Political earthquake: Ehud Barak splits from Labour Party

LABOUR Party Chairman and Defense Minister Ehud Barak and four other Labour faction members announced on Monday they were leaving the Labour party to form a new one.

Israeli Defence Minister Ehud Barak. Photo: AJN file
Israeli Defence Minister Ehud Barak. Photo: AJN file

LABOUR Party Chairman and Defense Minister Ehud Barak and four other Labour faction members announced on Monday they were leaving the Labour party to form a new one.

Leaving with Barak are Agriculture Minister Shalom Simhon, Deputy Defence Minister Matan Vilnai, Deputy Industry, Trade and Labour Minister Orit Noked and Knesset Member Einat Wilf.

It was not clear on Monday whether the rest of the Labour party’s members of Knesset will remain cohesive or look for other parties to join.
Barak told a press conference at the Knesset on Monday morning that the new faction will be named Independence. “This isn’t an easy move, even for me. (Former Prime Minister Ariel) Sharon did the same, (former Prime Minister David) Ben-Gurion did the same, and (President Shimon) Peres did the same,” he said.

“We are setting up a faction, a movement and later on a party, which will be Zionist, central and democratic, and will follow David Ben-Gurion’s legacy,” the defence minister said, promising that the faction would act in accordance with a list of priorities which would put the State first.

“Then comes the party and then come we,” he added. “The motto will be what is good for the State of Israel.”

“We are facing difficult challenges, focusing on the peace process with the Palestinians, security-related and economic and social challenges. We are ready and willing to deal with all these challenges.

“We are leaving a party and a home we like and respect… Many of its members have experienced over the years the difficulties of daily life and the ongoing and unhealthy situation in the Labour Party, and they too were victims of the ongoing squabbles, the troubling drift to the left.”
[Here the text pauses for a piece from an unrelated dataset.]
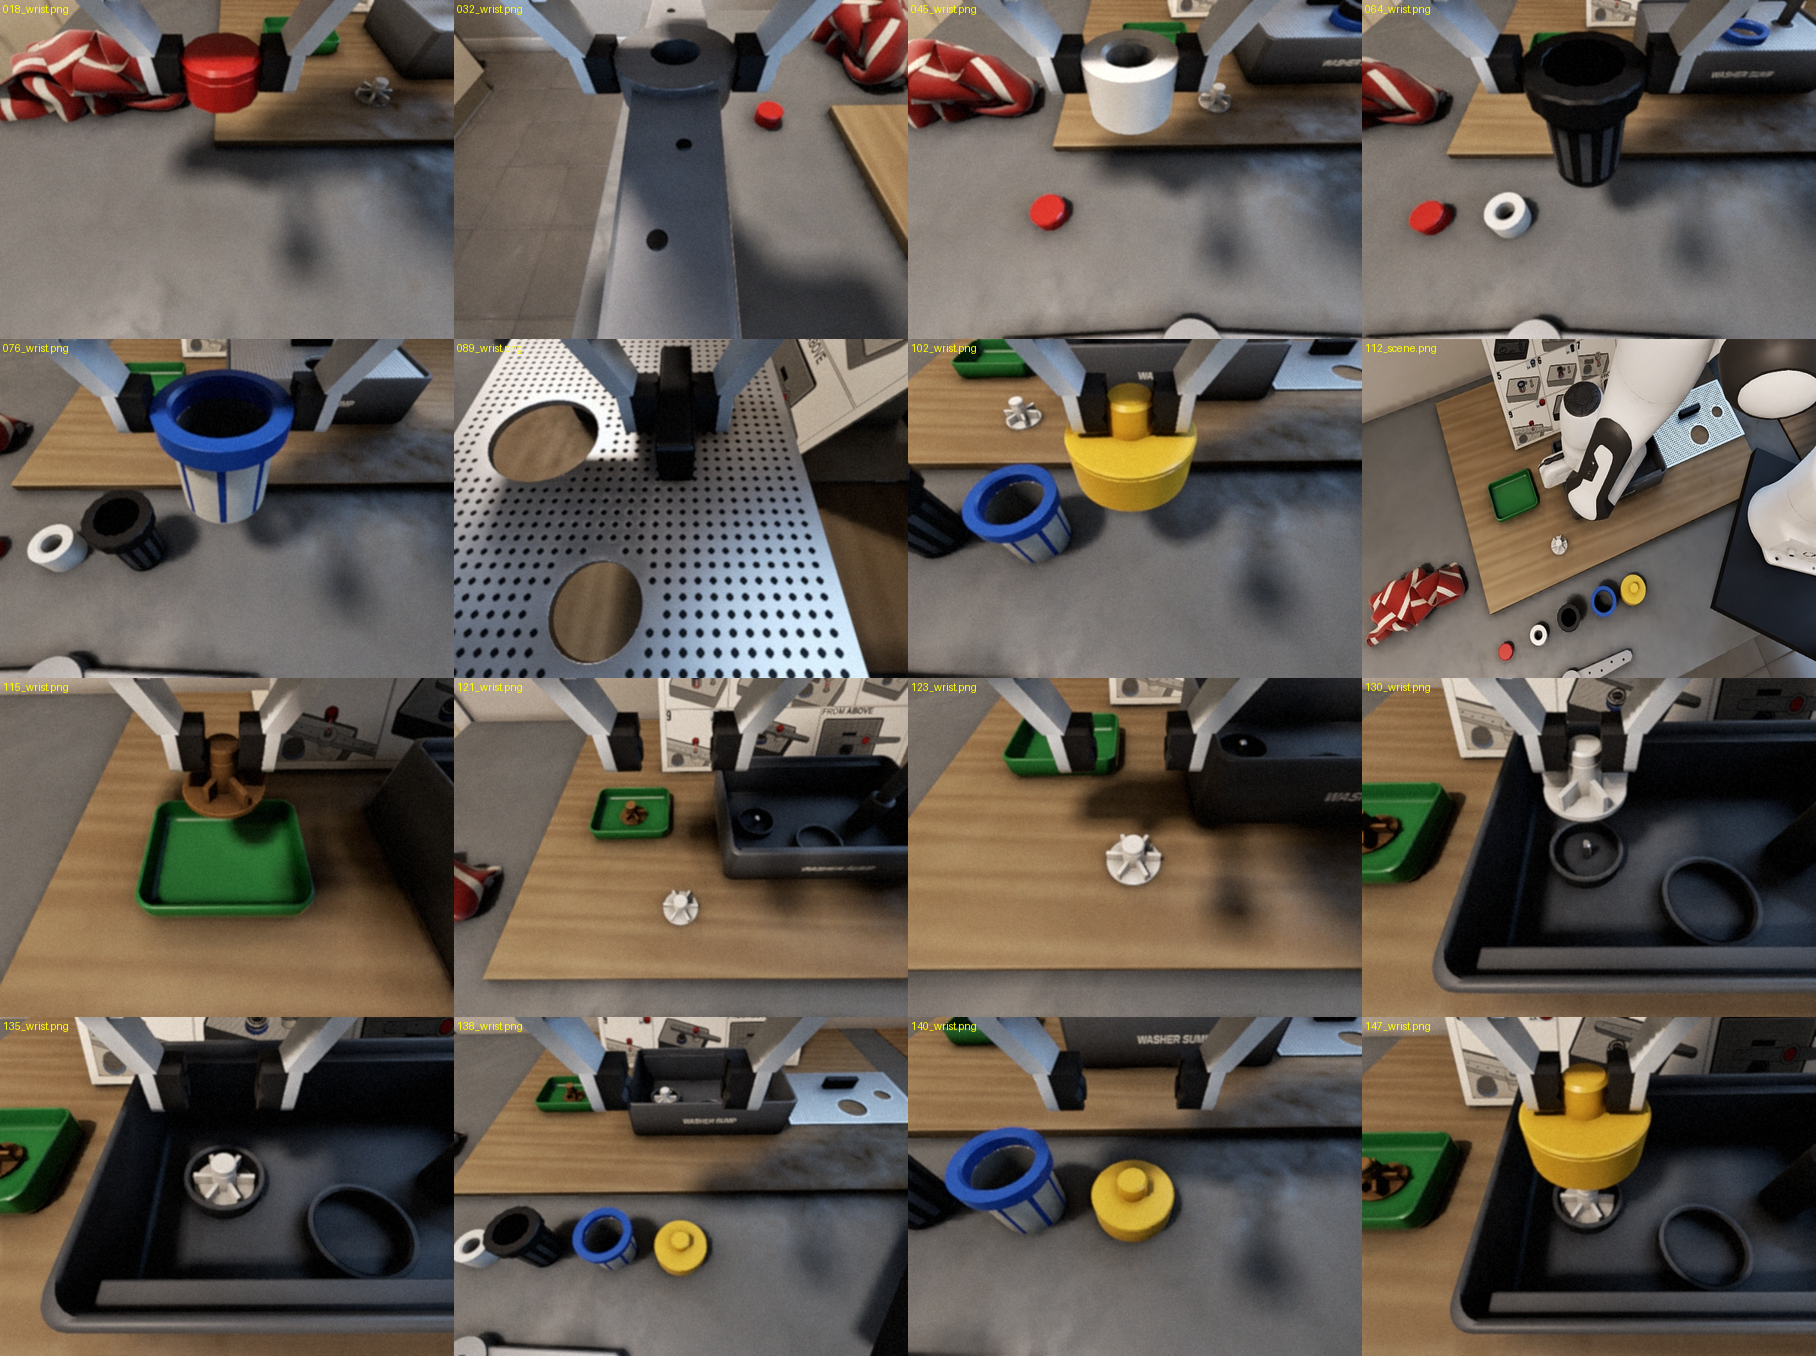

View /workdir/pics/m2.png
Barak slammed Labour members who he said “have been dragged to the Left, to post-modernism and post-Zionism.”

“We’ve reached the conclusion that this anomaly in political life, this reality, must stop. We should be able to get up for work every morning without having to compromise all the time. We are part of political life in order to work, influence, and we plan to focus on that. This is the time to take action, and we’re doing that today.”

MK Wilf said during the press conference that she and her colleagues cannot sit in the government with a “stopper” for the political process. She slammed Labour MKs who refused to accept Barak’s authority and “took the law into their own hands”.

According to Wilf, Labour had been split into two parties “which cannot live together – one which sees the party going left, and the other which views a partnership with the government as the right cooperation with pragmatic elements in the Likud party and the government.”

Prime Minister Binyamin Netanyahu was aware of the move and encouraged it, and his associates at the Prime Minister’s Office even helped Barak plan it. Labour’s senior ministers – Binyamin Ben-Eliezer, Isaac Herzog and Avishay Braverman – were surprised by the announcement.

“The split will create an island of stability, a small and consolidated group within the coalition,” said a source close to Netanyahu.

According to estimates, Barak decided to split the party in order to avoid having to quit the coalition.

Deputy Defence Minister Vilnai sent a letter to Labour members on Monday morning, informing them of the decision to split from the party and set up a democratic, Zionist and Jewish central faction.

“The Labour’s Knesset faction has become an unbearable place for parliamentary life,” Vilnai wrote. “The party members worked against the faction and the party chairman. Each meeting you didn’t know who was with you and who was about to quit and join a different party.”

Addressing the difference of opinion within the Labour faction, Vilani explained that “there were regularly at least two factions in the Labour faction – one which views itself as a fighting Left and is in Meretz’s political zone, and we who believe our future depends on returning to the historic place of the Labour Party, of David Ben-Gurion, a central party which sees the State above everything.”

According to Vilnai, any call to quit the government would halt the peace process, so “in order to advance our own ideas, we have decided to embark on a new road.”

Last week, Ynet revealed that former Defence Minister Amir Peretz was also leaving the Labour Party and moving to Kadima.

MK Daniel Ben-Simon announced last week that he planned to quit the Labour Party and set up a one-member Knesset faction after failing to convince the party to leave Prime Minister Benjamin Netanyahu’s coalition. “I can’t live with this coalition,” he told Ynet. “The obvious conclusion is to get a divorce because the match has failed.”